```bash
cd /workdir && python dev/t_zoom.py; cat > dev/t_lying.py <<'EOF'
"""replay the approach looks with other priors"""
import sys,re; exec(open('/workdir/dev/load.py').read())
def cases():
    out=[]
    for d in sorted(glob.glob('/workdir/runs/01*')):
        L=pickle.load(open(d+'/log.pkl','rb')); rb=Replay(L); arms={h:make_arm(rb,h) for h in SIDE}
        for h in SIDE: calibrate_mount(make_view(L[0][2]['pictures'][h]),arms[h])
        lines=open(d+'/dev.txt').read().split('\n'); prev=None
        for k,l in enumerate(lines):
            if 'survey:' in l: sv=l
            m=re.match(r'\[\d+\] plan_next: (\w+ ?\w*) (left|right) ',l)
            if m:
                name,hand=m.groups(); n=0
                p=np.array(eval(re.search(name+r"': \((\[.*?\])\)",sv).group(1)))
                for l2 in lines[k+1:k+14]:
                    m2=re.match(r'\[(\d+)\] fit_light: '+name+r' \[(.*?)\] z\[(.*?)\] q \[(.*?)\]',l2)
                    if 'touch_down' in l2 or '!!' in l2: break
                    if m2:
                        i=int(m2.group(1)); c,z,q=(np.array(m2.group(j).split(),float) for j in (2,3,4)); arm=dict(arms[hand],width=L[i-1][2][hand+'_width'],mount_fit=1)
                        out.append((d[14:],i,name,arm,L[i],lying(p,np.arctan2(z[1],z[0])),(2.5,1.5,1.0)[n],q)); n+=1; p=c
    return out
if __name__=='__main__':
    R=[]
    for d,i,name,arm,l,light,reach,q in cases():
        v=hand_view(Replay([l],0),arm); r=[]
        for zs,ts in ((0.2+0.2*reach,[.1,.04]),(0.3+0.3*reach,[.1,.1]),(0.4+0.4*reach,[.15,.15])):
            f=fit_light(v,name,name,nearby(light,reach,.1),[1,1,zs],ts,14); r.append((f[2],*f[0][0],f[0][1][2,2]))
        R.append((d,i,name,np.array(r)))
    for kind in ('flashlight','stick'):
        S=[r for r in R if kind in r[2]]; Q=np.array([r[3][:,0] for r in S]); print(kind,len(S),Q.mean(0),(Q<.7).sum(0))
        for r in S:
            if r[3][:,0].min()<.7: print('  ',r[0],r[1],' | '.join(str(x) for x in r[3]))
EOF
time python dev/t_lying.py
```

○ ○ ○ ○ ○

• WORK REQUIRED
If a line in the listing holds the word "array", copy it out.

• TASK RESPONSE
                p=np.array(eval(re.search(name+r"': \((\[.*?\])\)",sv).group(1)))
                        i=int(m2.group(1)); c,z,q=(np.array(m2.group(j).split(),float) for j in (2,3,4)); arm=dict(arms[hand],width=L[i-1][2][hand+'_width'],mount_fit=1)
        R.append((d,i,name,np.array(r)))
        S=[r for r in R if kind in r[2]]; Q=np.array([r[3][:,0] for r in S]); print(kind,len(S),Q.mean(0),(Q<.7).sum(0))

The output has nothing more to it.